In present work, the sensitivity of CuPc and ZnPc devices were studied during exposure to 100 ppm concentration of chloroform, dimethyleformamide and nitrogen dioxide odorents at room temoerature. The samples were fixed in a special per- evaluated chamber. After that gaswas separately introduced to the chamber. The change in resistance ratio Rg/Ra ( where Rg is the resistance in the present of gas and Ra is the resistance in zero grade air) on exposure to contaminated air at room temperature for 10 s. ZnPc have shown no obvious behavior towareds contaminations as exhibited in the time dependence Fig. 9. Zn atom is a littile bigger than the cavity of phthalocyanine, results in a deviation in the position from the plane of the molecule. Consequently, hindering of orientation took place and the adsorption of odorant would be random and not reversible. On the other hand, CuPc thin film has shown quite reasonable performance towards gases and presented in Fig. 10. From this Figure, the response of CuPc film to NO2 gas was oposite to other gases which makes it selective to this particular gas.
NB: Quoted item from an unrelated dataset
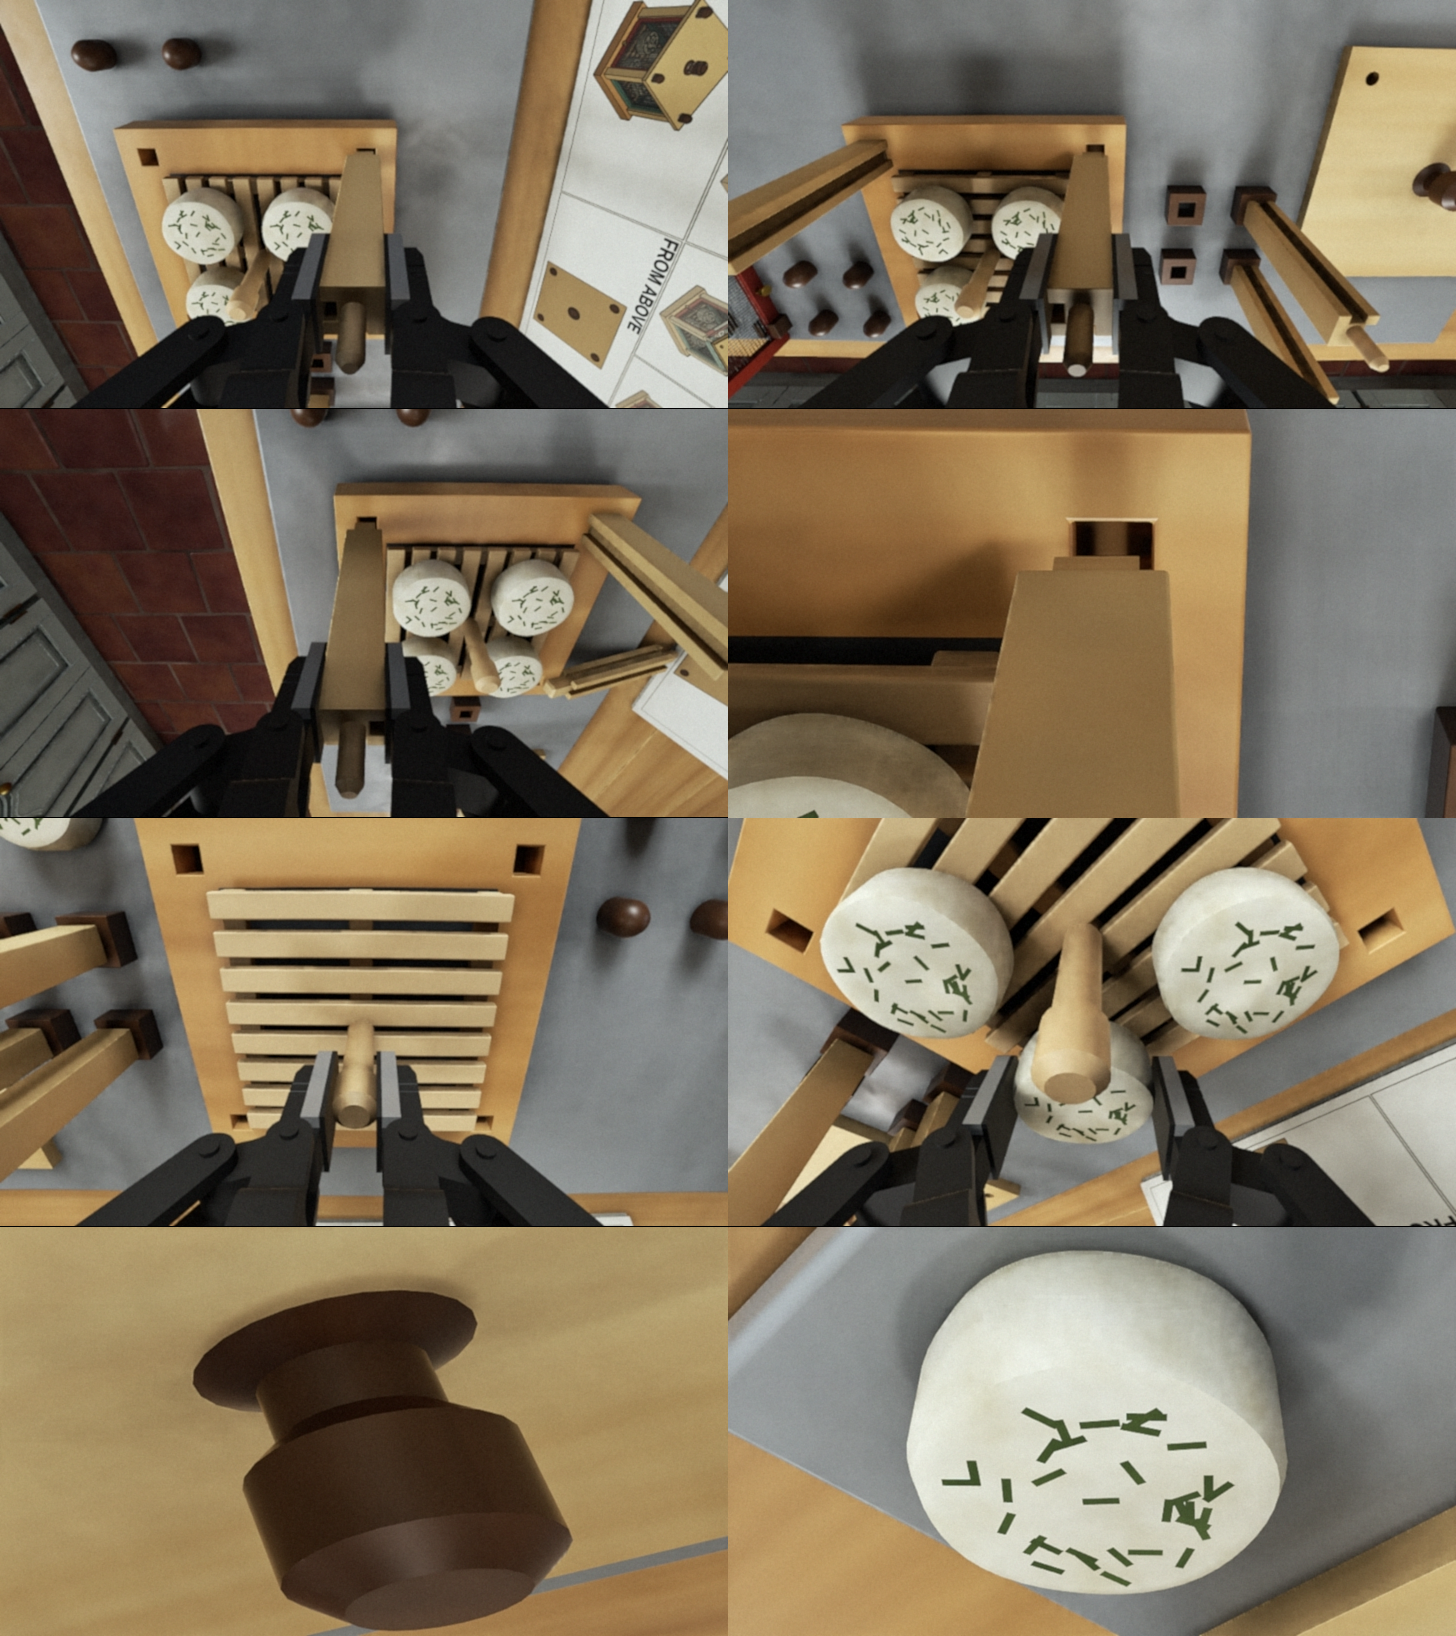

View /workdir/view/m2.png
The reason for the decrease in resistance of the devices can be understood in terms of a change in the surface conductivity of thin films. Such effects can be interpreteds within the framework of the band theory. If we consider the adsorbed gases to produce appropriate donor or acceptor levels within the band gap of the organic materials at the film surface. CuPc and ZnPc are a p _ type organic semiconductor, upon exposure to the oxidizing gases such as , the hole concentration near the surface will be enhanced through a doping mechanism, resulting in the increase of electrical conductivity[20]. In the case of chloroform and DMF odorants,
film resistance decreased rapidly and no reversibility occureed. The recovery rate of the film resistance was slower and did not recover to the original value before exposure. The present recovery characteristic is less than that in a previous work operated at the same temperature [21]. These results confirm that the sensitivity of phthalocyanine as gas sensor depend on different factors such as ambient condition, method of device fabrication, sensing temperature and the type of central metalic element. The response and recovery times have been calculated as 90% of the highst R value and 90% due the lowest R value and found to be 20 sec and 142.6 sec respectively. Fig. 11 represent clearly the calculations of both response and recovery times.
CONCLUSION
Thin films of zinc and copper phthalocyanine have been prepared in the mean of spin coating mechanism. UV-Visible spectra have revealed that thin film has shown a little red shift in the position of Q band in comparison to solution spectra and formation of dimer and trimmer molecules instead of being monomers. The optical energy gaps were found to be 3.87 eV and 3.93 eV for copper and zinc phthalocyanine respectively. Films of copper phthalocyanine have been quite sensitive and selective to nitrogen dioxide gas while zinc phthalocyanine performed randomly upon exposure to contaminated ambient.
CONFLICT OF INTEREST
The authors declare that there is no conflict of interests regarding the publication of this manuscript.